This time last year I heard about an intriguing idea from the Strike Debt action group, a spin-off from the Occupy Movement. The group was investigating the way that debts in default are sold off cheaply to debt collection agencies. If debt is for sale, couldn’t the campaign buy it too? And then instead of hounding the debtors for it, just write it off?
The bold and provocative Rolling Jubilee launched last November with a big fundraising event, and since it’s one of the most creative examples of practical activism I’ve seen in a long time, I wanted to mention what has happened since.
In the past year, the team has bought three tranches of anonymized debt. The first was a pilot, buying $100,000 worth of medical debts, at a cost of $5,000. They had no idea whose debts they were buying until they took delivery of the data. Forty-four people in New York State were then sent a gift-wrapped letter telling them that the debts were gone:
You no longer owe the balance of this debt. It is gone, a gift with no strings attached. You are no longer under any obligation to settle this account with the original creditor, the bill collector, or anyone else.
After that initial success, the campaign then bought a second bundle of a million dollars and cancelled that too.

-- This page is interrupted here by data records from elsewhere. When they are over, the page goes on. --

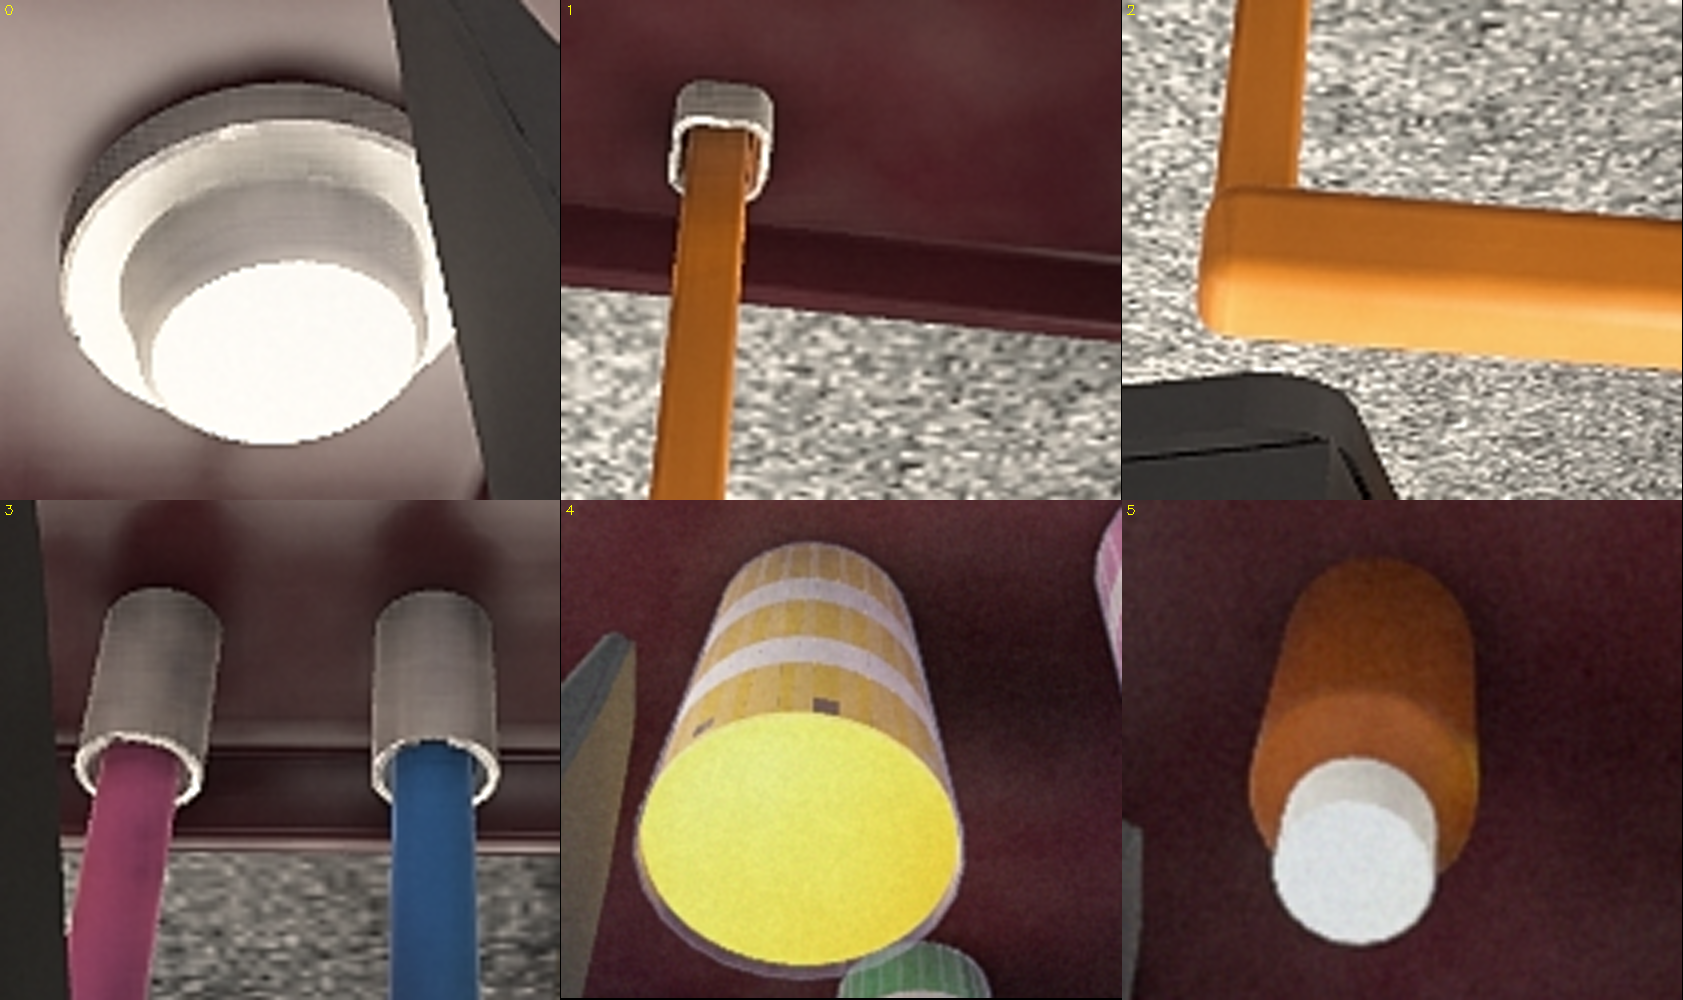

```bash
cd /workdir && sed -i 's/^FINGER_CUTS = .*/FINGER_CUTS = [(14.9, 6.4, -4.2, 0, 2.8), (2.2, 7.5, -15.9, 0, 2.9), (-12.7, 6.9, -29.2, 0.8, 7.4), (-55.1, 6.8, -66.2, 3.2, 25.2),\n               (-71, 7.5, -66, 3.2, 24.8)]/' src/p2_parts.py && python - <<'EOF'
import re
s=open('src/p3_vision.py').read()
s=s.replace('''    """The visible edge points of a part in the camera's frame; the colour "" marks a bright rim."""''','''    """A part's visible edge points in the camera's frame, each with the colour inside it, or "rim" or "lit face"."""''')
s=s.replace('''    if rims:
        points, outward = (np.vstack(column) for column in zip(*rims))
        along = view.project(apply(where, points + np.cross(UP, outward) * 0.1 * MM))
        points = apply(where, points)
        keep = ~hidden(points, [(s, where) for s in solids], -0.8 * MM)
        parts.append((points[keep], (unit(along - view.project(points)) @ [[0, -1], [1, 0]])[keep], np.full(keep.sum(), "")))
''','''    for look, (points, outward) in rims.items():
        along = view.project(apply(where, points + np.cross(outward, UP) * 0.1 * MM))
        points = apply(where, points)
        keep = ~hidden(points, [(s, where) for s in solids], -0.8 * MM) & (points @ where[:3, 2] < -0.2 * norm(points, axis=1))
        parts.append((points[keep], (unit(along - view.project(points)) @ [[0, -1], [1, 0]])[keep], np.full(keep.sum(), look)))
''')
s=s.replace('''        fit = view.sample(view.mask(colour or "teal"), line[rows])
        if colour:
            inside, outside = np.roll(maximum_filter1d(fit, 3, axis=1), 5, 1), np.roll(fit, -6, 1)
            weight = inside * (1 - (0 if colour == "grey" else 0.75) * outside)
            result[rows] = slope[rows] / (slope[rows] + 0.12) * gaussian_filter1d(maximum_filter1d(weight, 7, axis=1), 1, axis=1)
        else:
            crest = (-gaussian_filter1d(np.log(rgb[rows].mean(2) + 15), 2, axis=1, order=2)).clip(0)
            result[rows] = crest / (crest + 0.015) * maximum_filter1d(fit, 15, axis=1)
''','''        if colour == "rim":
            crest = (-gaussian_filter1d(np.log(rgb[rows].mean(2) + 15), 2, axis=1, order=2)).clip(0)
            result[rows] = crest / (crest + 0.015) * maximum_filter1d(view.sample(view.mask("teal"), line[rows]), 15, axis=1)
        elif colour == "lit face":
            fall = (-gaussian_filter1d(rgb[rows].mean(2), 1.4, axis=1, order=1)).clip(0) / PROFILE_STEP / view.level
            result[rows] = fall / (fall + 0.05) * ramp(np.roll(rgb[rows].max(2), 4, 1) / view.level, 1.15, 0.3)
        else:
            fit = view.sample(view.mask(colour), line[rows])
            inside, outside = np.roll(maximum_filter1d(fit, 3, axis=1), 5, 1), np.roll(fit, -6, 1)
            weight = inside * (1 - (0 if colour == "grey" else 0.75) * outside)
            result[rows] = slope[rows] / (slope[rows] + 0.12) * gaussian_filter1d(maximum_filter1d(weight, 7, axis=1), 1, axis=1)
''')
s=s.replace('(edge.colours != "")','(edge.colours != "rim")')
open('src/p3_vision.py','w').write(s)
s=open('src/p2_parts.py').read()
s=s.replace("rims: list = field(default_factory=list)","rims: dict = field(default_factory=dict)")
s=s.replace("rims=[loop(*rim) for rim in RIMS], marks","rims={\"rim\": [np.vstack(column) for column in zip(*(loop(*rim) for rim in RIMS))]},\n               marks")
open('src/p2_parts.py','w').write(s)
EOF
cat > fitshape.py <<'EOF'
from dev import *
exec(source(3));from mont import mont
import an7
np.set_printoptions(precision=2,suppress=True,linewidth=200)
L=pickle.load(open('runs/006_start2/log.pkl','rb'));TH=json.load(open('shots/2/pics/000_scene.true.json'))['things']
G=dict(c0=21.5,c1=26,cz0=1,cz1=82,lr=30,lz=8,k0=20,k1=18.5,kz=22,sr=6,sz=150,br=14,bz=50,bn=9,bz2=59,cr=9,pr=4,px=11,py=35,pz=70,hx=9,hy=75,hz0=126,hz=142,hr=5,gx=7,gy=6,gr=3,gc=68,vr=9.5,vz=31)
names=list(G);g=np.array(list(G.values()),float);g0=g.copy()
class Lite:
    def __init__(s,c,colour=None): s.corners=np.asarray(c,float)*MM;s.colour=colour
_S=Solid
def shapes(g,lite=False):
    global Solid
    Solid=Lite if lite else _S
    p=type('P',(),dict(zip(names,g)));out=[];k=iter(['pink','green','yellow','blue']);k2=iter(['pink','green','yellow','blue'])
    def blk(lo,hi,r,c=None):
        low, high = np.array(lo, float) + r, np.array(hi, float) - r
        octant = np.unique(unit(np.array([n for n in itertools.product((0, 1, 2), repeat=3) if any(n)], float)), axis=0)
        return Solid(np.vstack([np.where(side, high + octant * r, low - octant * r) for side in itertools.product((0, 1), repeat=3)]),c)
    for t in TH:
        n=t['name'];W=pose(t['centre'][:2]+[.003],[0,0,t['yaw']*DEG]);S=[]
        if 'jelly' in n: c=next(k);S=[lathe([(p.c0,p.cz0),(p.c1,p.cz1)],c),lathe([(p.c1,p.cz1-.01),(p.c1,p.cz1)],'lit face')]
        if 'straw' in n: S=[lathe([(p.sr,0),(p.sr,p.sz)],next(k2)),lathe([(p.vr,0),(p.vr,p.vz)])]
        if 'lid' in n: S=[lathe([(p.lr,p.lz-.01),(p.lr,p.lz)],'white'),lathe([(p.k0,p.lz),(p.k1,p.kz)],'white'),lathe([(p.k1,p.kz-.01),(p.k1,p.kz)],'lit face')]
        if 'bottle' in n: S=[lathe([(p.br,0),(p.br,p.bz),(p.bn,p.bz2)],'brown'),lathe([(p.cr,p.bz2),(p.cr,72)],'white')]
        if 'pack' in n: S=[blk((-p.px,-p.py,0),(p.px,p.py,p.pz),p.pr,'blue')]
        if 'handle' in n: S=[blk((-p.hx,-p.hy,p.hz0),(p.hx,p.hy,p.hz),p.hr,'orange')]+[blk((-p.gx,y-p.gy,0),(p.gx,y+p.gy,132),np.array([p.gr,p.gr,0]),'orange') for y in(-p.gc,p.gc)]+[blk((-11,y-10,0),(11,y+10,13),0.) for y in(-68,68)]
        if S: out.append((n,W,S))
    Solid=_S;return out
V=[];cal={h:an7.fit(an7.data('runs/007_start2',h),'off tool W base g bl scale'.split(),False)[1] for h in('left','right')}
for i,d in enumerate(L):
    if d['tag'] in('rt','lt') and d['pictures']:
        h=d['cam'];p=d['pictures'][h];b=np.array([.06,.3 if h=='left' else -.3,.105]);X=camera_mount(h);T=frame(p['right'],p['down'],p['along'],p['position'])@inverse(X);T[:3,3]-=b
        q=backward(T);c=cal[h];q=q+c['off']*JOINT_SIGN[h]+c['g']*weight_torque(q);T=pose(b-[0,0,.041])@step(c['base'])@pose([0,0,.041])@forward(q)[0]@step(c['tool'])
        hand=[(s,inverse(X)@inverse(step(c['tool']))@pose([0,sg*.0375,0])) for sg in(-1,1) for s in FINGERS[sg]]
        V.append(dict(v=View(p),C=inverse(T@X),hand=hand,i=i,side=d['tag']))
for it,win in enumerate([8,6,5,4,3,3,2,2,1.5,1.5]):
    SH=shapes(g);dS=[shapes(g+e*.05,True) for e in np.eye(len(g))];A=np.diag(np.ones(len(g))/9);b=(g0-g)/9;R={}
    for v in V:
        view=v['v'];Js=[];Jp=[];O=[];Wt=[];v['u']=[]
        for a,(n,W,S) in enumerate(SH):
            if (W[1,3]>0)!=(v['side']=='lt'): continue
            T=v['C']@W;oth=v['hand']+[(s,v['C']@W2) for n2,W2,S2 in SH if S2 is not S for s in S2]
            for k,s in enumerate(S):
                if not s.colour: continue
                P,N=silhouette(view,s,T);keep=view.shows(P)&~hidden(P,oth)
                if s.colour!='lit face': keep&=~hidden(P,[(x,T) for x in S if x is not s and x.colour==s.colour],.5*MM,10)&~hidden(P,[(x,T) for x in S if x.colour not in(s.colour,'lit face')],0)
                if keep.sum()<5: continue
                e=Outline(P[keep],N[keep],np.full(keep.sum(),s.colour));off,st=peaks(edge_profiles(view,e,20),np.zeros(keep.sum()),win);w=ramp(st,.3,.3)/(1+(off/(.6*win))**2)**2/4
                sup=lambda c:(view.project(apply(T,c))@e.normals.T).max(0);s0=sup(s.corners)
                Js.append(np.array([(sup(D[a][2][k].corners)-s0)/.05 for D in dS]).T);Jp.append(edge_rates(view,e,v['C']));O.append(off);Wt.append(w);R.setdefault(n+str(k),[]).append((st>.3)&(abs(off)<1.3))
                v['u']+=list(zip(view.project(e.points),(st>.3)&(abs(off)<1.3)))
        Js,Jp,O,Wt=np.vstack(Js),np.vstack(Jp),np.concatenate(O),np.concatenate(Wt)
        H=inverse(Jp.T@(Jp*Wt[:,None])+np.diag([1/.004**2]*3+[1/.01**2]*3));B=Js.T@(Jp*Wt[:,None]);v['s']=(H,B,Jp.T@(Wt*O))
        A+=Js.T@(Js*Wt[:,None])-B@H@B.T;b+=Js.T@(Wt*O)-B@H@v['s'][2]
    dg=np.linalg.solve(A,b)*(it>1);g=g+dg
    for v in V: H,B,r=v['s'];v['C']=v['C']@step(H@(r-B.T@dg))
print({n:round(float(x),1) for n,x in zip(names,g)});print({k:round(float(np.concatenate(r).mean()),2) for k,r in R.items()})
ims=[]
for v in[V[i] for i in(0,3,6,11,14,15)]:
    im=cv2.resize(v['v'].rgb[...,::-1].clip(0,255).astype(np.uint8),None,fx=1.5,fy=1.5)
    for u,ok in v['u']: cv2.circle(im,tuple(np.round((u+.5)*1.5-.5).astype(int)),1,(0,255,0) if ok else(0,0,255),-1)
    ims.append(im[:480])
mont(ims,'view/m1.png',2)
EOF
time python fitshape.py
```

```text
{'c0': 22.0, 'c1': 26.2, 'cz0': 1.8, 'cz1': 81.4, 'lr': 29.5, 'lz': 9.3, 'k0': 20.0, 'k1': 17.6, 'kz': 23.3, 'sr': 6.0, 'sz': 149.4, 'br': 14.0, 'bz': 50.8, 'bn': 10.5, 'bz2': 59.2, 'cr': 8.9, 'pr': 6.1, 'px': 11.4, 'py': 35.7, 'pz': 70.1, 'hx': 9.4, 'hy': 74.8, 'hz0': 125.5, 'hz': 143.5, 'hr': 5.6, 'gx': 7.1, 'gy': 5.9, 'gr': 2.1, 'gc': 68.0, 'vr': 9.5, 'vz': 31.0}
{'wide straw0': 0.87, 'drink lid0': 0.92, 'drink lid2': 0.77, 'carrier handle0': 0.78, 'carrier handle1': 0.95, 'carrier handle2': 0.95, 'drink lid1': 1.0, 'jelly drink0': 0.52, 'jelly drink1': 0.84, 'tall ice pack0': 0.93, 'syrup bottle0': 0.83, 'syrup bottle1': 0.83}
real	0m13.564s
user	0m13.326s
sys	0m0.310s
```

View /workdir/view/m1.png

If, at this point, you find yourself tutting about the ‘moral hazard’ of writing to strangers and abolishing their debts, understand that this is medical debt. This second tranche was Accident and Emergency debt from Indiana and Kentucky – people who had accidents and needed emergency treatment, and then were landed with a bill for that care that they could not afford to pay. “We don’t believe that people should be forced to suffer twice” say Strike Debt, “first from illness and then from medical debt.”
Most countries of the developed world don’t do this to their citizens, so this is a distinctly American problem. And it’s a big one. 62% of bankruptcies have medical debt as a ‘contributing factor’.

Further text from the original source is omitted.